For now, we haven't seen the same insane stock price swings we saw during the meme-stock craze, when money-losing businesses all over the place were soaring higher. So we may be closer to Lynch's "Stage Three," where the market is up a lot (the S&P 500 made a new all-time high just last week) and folks are looking for ways to get into the market – like AI stocks.

Whatever stage we're at, though, the warning signs are starting to pile up... Small investors are putting more money into the stock market than ever, and sentiment readings are showing folks are increasingly bullish.

But as long as money continues to flow into stocks, there's no reason to sell just yet. As Jeff concluded...

Long story short, the retail crowd is fully committed to the markets for now, so you should stay invested and reap profits. But be ready to scale back when we do see inflows from the retail crowd start to slow.

So while you should stay invested, it's a good time to look over your portfolio, assess your risk, and make sure you have a plan for if and when markets turn lower.

Retail gives the 'smart money' an out...

In recent months, we've highlighted the trend of insiders and executives selling their shares. Specifically, we've covered this in high-flying retail favorites like Tempus AI (TEM) and MicroStrategy.

Insider activity is something to watch. These folks should know the most about the company, and their trades can give clues for how the "smart money" feels about the company's performance.

This trend of selling outweighing buying is still underway - and in some pretty big names, too...

Last week, JPMorgan Chase CEO Jamie Dimon offloaded $234 million in shares. That marked his first sale on the open market since last April and was a lot larger than the $183 million he sold in the entirety of 2024.

And at Palantir, with the stock at all-time highs and up more than 400% over the past 12 months, CEO Alex Karp filed a plan to sell more than $1 billion in stock. While Karp's sale got the headlines, he wasn't the only one... Four other Palantir insiders filed plans to sell their shares.

Altogether, these sales are a drop in the bucket for Palantir, which now boasts a $200 billion market cap.

But looking at how much Palantir has soared, this essentially locks in profits for the "smart money" and passes the risk on to the buyers – retail investors.

Right now, retail investors are happy to buy stocks. But that won't always be the case...

We'll close with our advice from earlier this month...

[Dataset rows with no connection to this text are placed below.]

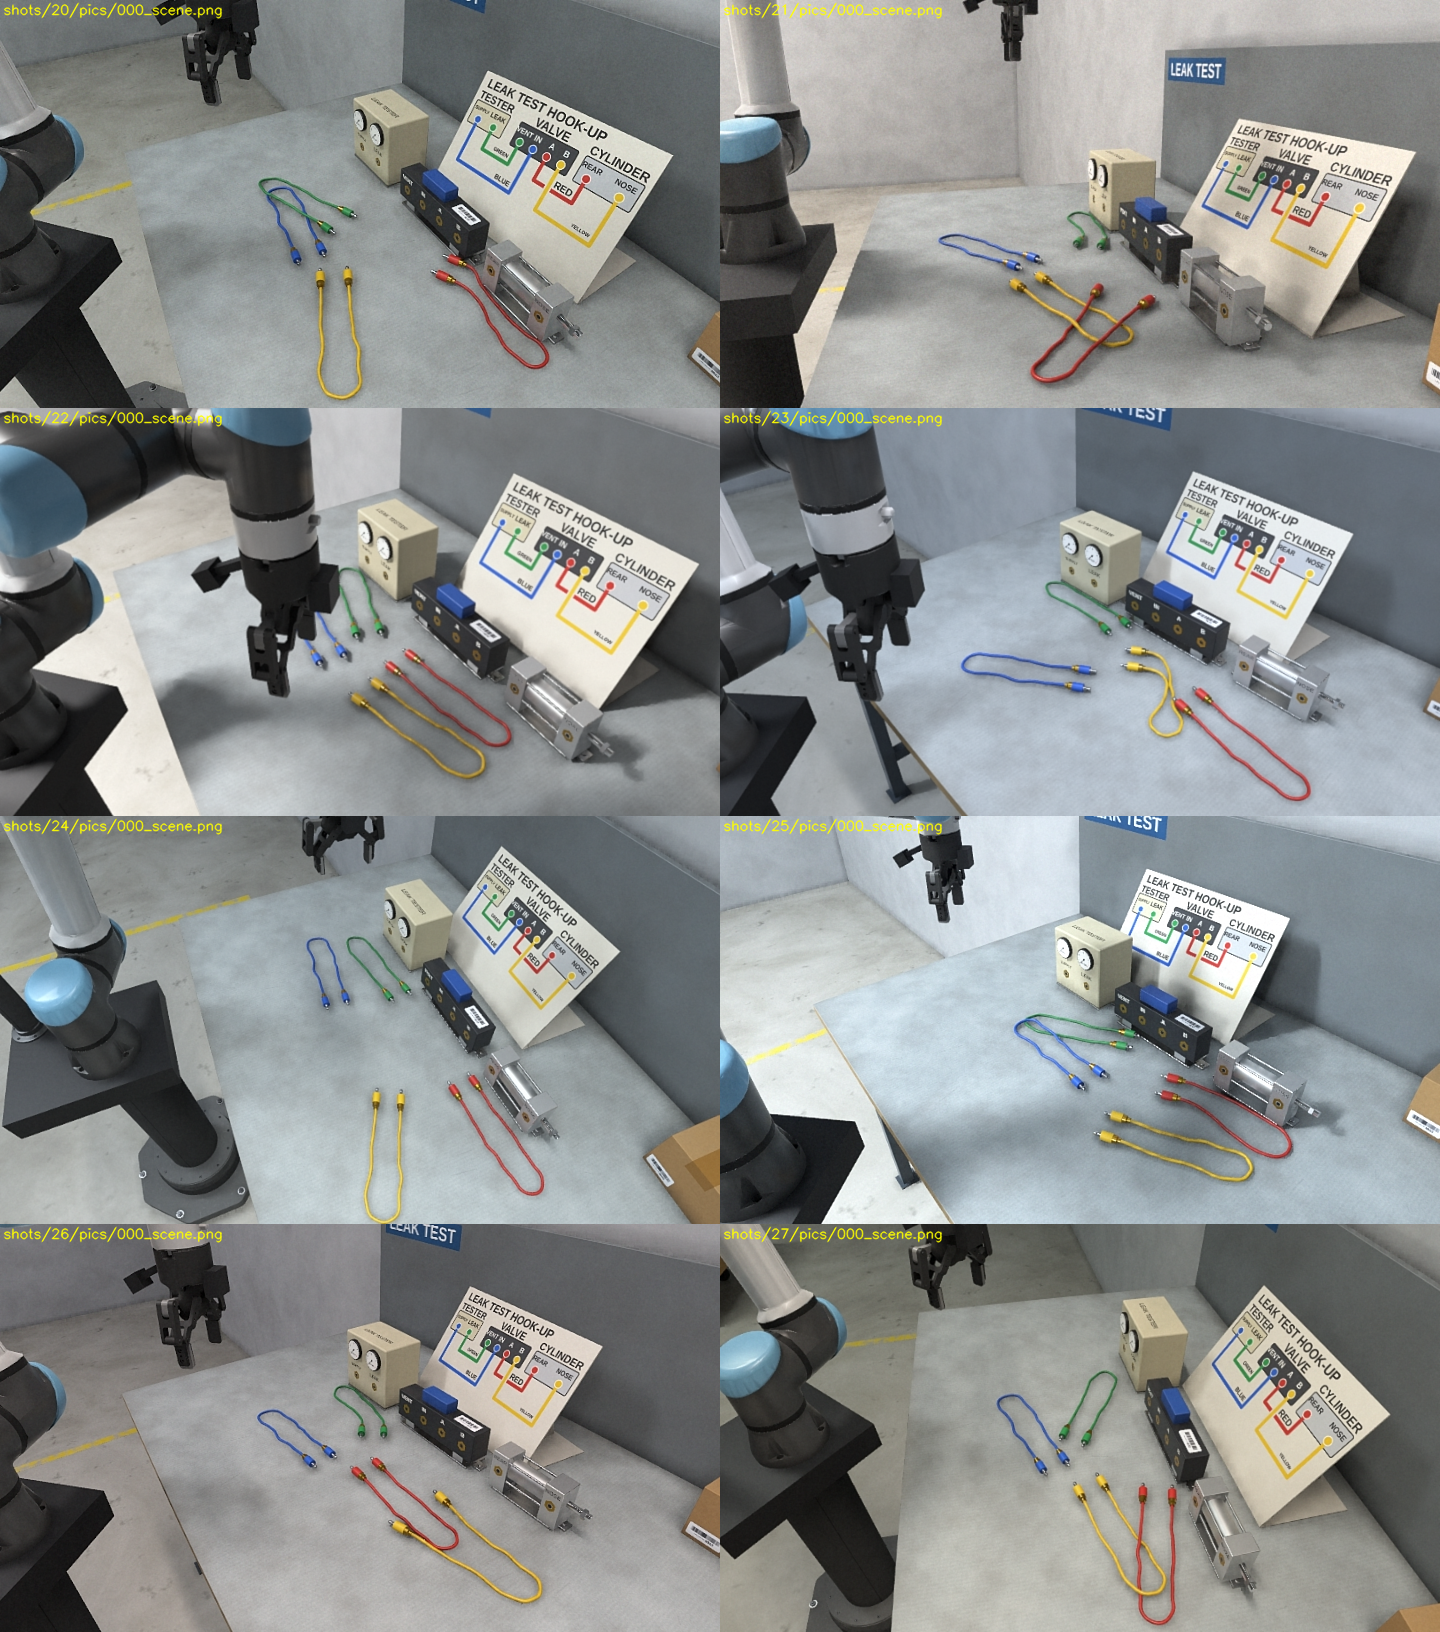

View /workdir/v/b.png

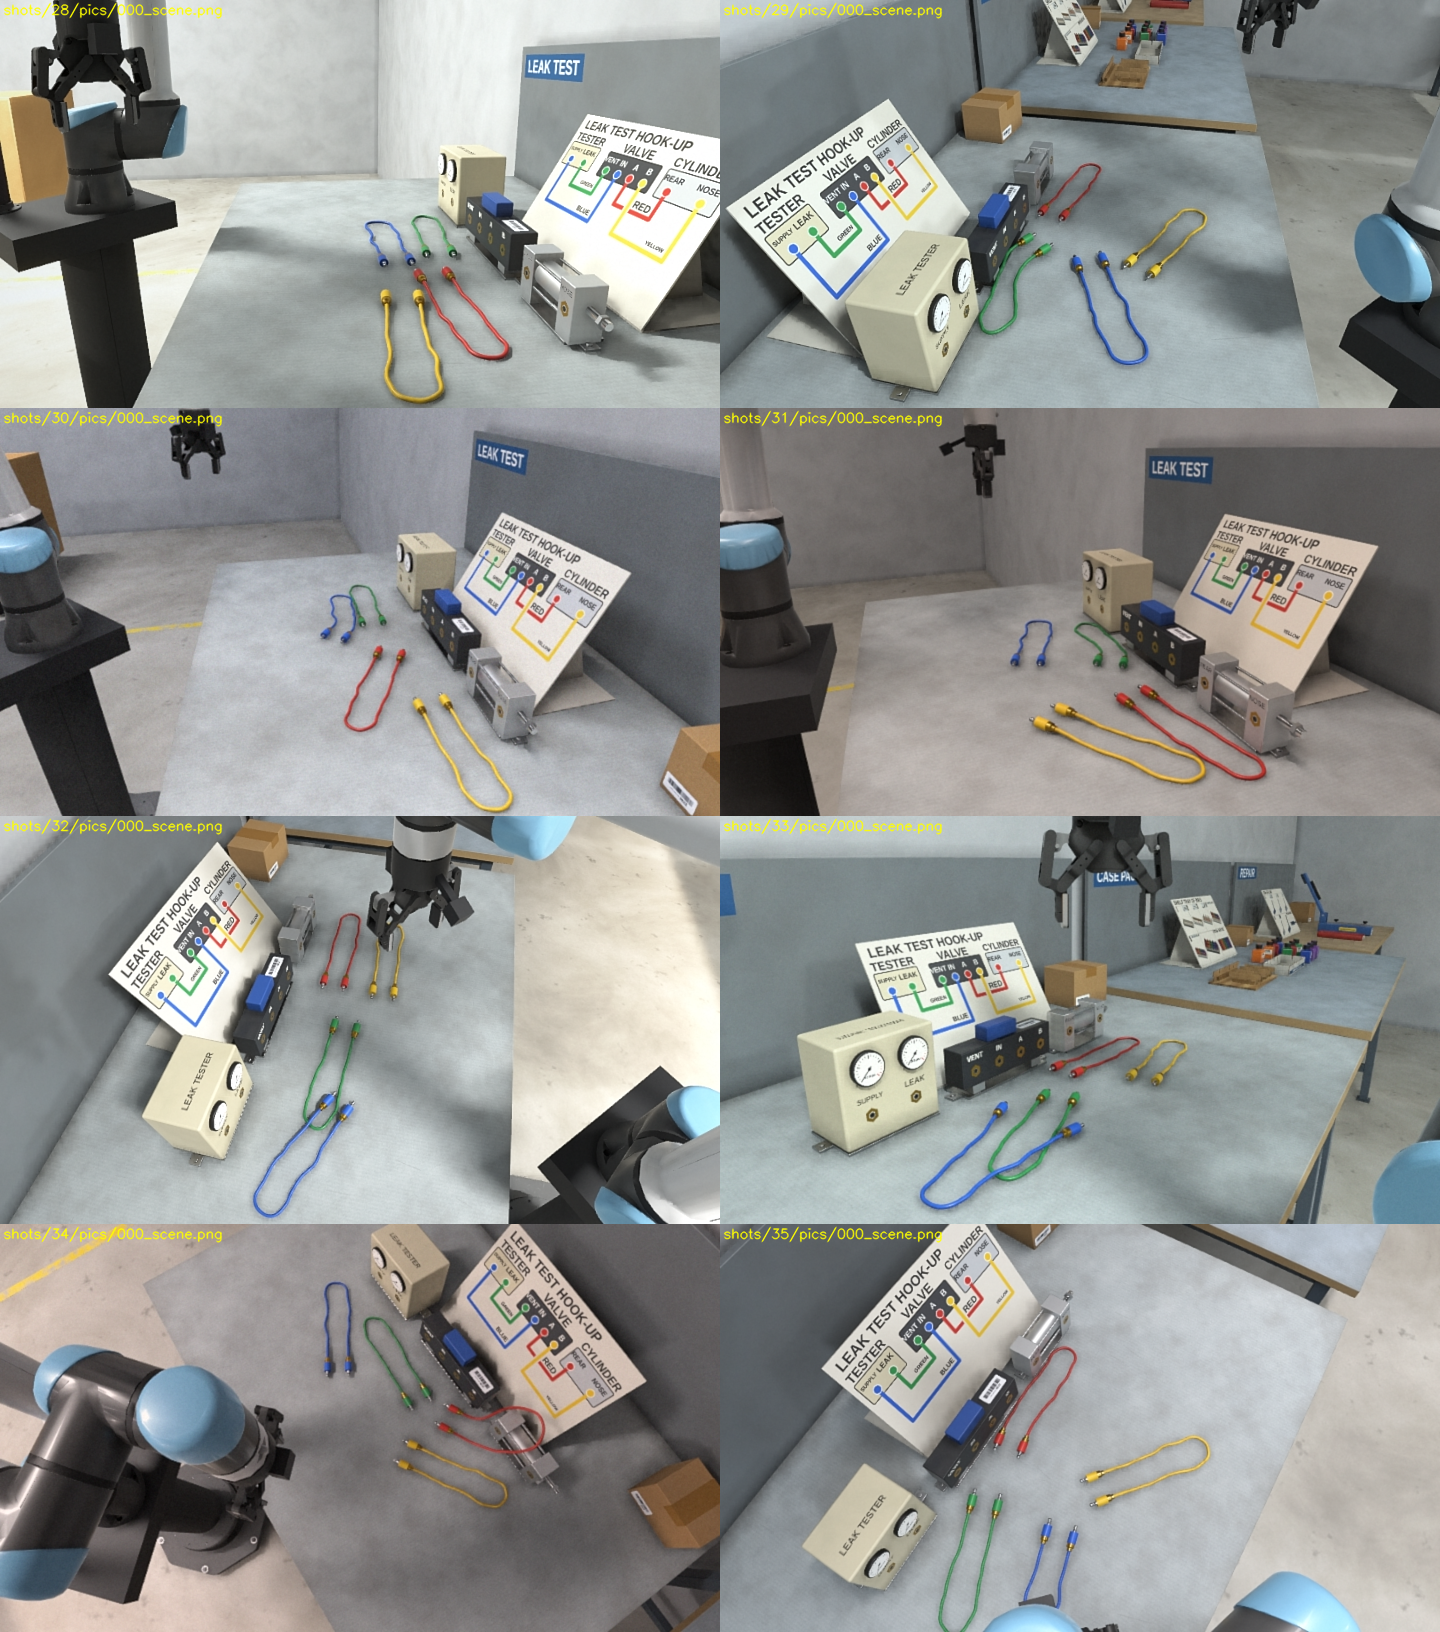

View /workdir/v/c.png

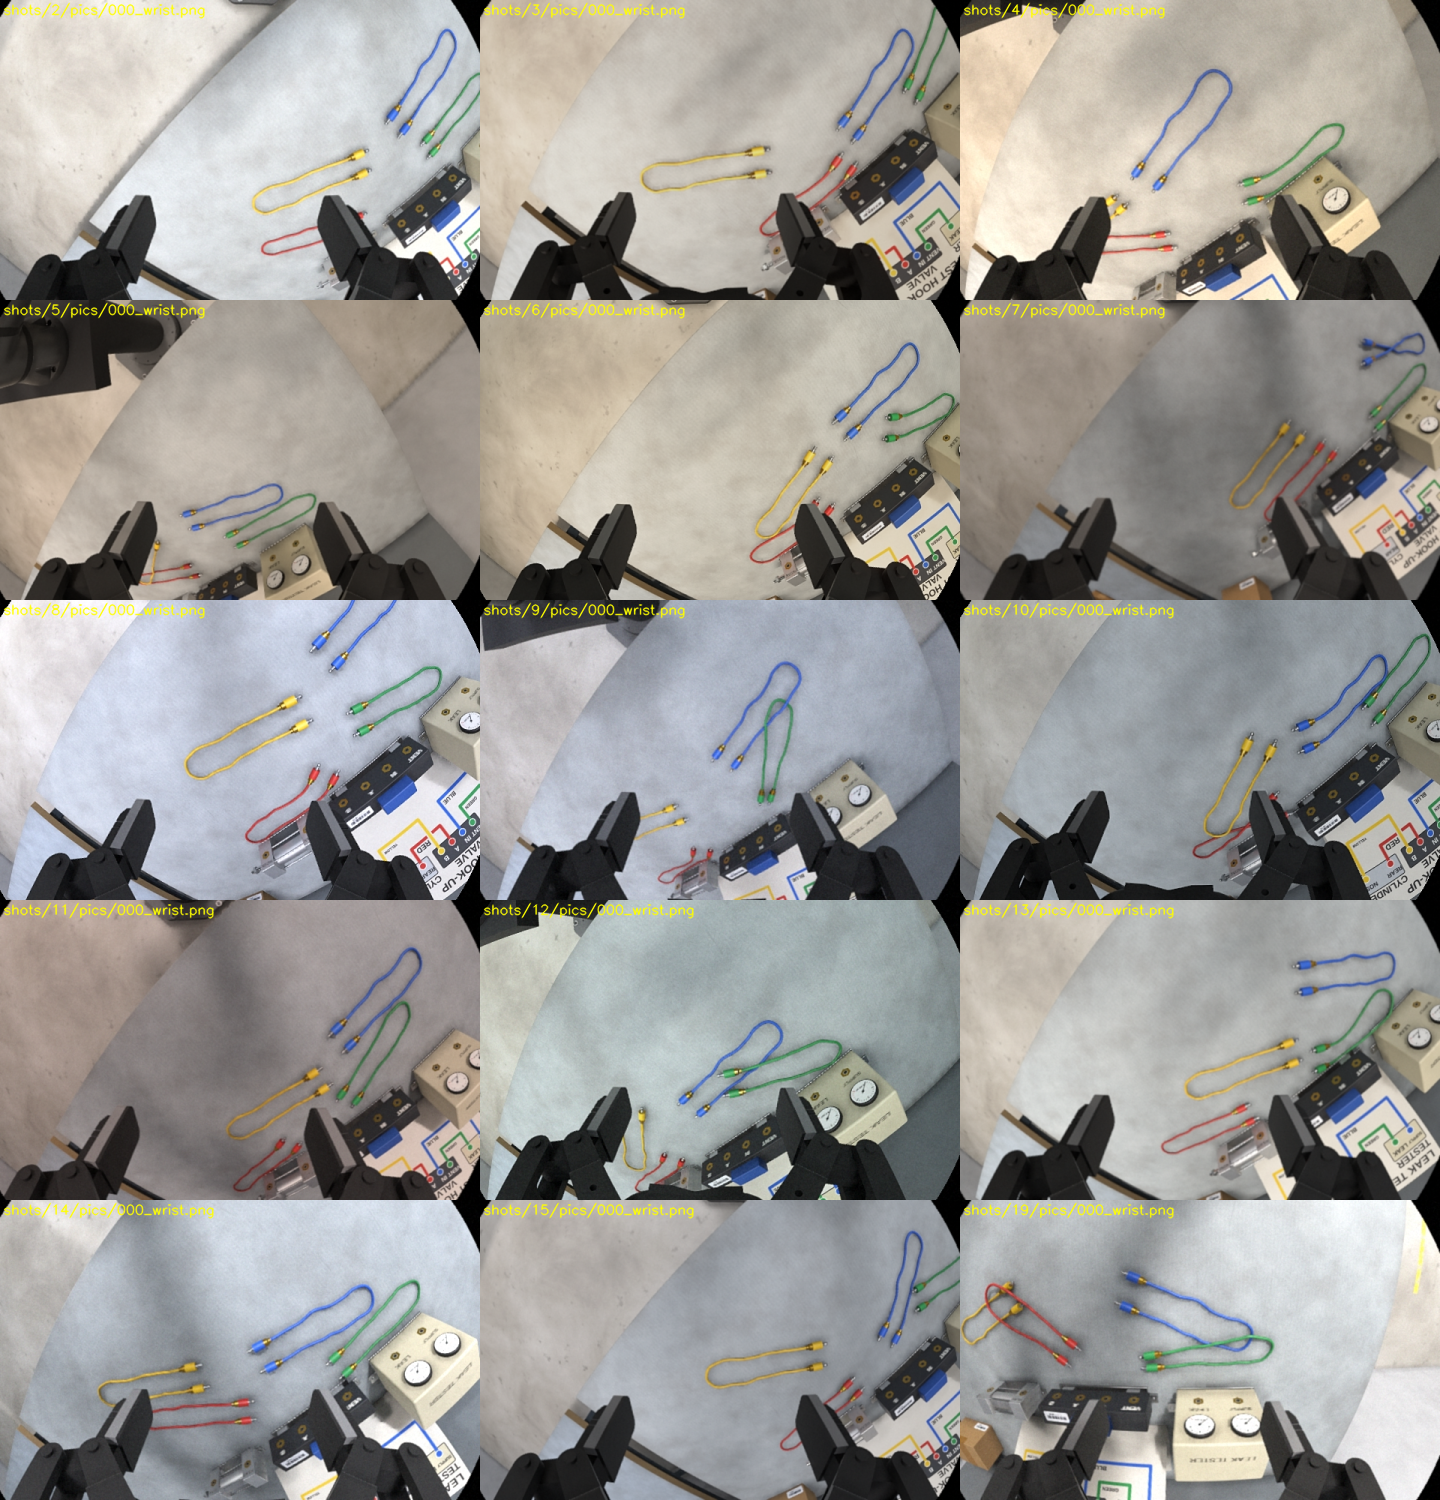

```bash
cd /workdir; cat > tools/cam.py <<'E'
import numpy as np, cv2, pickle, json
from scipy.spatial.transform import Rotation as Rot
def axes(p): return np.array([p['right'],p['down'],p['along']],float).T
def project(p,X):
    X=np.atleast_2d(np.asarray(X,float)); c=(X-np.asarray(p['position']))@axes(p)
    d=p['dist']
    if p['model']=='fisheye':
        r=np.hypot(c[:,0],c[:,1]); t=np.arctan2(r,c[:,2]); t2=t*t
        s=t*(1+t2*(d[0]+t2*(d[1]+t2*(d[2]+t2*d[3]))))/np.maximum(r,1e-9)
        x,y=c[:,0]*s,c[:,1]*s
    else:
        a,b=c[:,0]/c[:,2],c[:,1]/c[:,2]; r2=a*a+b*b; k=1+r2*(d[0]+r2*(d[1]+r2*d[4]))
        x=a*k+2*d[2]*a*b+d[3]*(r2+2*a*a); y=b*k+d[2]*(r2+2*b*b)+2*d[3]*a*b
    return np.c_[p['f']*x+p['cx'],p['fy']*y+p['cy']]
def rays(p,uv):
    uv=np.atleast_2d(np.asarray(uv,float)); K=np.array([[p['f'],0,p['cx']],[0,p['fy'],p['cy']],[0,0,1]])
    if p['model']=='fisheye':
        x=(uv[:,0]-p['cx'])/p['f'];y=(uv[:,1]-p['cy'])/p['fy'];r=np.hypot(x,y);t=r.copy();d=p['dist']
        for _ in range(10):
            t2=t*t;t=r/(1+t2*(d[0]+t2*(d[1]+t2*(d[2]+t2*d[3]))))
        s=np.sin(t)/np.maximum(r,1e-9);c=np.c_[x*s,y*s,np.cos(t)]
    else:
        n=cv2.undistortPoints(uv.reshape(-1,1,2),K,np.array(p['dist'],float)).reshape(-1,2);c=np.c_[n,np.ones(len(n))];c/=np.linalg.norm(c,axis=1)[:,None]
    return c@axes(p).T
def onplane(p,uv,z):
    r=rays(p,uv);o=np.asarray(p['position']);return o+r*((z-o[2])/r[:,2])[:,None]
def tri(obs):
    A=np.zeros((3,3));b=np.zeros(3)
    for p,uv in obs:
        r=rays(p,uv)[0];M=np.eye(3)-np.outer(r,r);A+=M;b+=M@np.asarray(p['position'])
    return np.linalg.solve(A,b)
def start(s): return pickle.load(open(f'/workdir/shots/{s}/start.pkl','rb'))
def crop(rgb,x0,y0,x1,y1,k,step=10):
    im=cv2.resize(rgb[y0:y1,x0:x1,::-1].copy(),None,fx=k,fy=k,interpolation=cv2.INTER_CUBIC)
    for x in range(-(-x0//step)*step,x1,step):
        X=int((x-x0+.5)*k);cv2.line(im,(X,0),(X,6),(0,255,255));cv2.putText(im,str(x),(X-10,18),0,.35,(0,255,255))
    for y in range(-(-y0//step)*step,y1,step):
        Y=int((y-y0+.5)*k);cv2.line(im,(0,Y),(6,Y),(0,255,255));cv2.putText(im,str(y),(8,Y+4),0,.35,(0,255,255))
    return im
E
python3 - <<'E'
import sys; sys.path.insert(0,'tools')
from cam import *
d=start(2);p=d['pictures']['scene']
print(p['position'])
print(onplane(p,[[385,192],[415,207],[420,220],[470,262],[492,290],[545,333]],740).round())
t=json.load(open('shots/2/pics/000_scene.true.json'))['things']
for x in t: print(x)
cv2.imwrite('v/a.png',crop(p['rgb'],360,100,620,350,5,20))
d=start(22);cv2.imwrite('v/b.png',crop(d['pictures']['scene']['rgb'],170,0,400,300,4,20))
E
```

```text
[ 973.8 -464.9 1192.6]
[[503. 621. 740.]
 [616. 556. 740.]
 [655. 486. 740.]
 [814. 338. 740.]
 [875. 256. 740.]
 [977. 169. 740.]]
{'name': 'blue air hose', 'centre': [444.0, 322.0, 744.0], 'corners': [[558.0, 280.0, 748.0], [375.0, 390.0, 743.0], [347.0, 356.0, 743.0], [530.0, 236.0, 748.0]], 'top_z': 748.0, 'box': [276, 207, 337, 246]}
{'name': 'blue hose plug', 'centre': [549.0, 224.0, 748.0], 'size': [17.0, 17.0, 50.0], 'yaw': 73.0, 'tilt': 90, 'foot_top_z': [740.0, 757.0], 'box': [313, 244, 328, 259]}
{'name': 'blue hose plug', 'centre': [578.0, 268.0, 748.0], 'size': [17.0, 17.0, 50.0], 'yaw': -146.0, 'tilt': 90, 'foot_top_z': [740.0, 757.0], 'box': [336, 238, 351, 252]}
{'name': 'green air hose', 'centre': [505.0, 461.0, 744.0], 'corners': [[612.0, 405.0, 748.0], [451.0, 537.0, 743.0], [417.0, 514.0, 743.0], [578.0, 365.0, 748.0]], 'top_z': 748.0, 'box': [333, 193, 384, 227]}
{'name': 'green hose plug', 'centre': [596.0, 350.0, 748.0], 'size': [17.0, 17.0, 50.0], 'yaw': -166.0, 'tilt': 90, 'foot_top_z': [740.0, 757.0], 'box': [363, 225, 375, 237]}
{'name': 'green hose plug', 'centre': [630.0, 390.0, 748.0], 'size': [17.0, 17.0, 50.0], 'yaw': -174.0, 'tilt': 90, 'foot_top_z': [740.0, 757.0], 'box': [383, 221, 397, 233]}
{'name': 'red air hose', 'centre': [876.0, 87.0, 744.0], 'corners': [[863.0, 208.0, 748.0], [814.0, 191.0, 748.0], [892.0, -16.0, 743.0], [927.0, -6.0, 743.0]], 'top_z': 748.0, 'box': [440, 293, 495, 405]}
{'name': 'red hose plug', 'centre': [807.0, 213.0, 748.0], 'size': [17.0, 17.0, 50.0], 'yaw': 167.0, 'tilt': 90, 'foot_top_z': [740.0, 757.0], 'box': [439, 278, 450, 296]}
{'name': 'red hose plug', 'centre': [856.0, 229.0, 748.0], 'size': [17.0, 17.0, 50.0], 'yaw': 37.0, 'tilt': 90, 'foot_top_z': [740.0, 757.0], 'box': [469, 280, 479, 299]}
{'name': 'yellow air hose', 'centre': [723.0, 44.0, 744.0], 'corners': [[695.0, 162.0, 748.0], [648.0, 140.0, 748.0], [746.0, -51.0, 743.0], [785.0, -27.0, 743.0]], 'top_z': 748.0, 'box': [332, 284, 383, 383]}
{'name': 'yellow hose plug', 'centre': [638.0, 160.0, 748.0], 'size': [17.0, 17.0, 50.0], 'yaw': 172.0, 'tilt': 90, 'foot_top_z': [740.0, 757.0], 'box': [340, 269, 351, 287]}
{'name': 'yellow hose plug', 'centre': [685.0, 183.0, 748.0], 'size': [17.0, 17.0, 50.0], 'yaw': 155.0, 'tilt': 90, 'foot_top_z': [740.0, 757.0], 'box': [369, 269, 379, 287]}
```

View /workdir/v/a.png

As always, we caution against taking outsized short-term risks – especially in "hot" retail stocks that are overvalued by any measure. At some point, investors who think nothing can go wrong today will be left holding the bag.

We're seeing some of this, given headline-making uncertainties over the past few months along with a "buy the dip" urge from retail investors. This mix can lead to volatility. But it doesn't mean the bull run is totally finished, either.

As our Stansberry's Investment Advisory lead editor Whitney Tilson put it last week, yes, there are "signs of market froth" but "these warning signs aren't extreme or widespread enough to make me think a general market crash is likely."

We'll also keep tracking market-sentiment indicators, along with others, before making such a declaration...

For instance, three of the four major U.S. stock indexes remain above their long-term technical trends. (The Russell 2000 Index is the exception, trading just below its 200-day moving average today.)

But you should be aware of the environment, temper expectations, and be choosy about what stocks you own.

New 52-week highs (as of 2/24/25): AbbVie (ABBV), Abbott Laboratories (ABT), Berkshire Hathaway (BRK-B), Gilead Sciences (GILD), SPDR Gold Shares (GLD), Kellanova (K), Sprott Physical Gold Trust (PHYS), Republic Services (RSG), UGI (UGI), ProShares Ultra Gold (UGL), and Verisk Analytics (VRSK).

In today's mailbag, feedback on yesterday's Digest about Warren Buffett's "case for capitalism" in his annual Berkshire Hathaway shareholder letter... Do you have a comment or question? As always, e-mail us at feedback@stansberryresearch.com.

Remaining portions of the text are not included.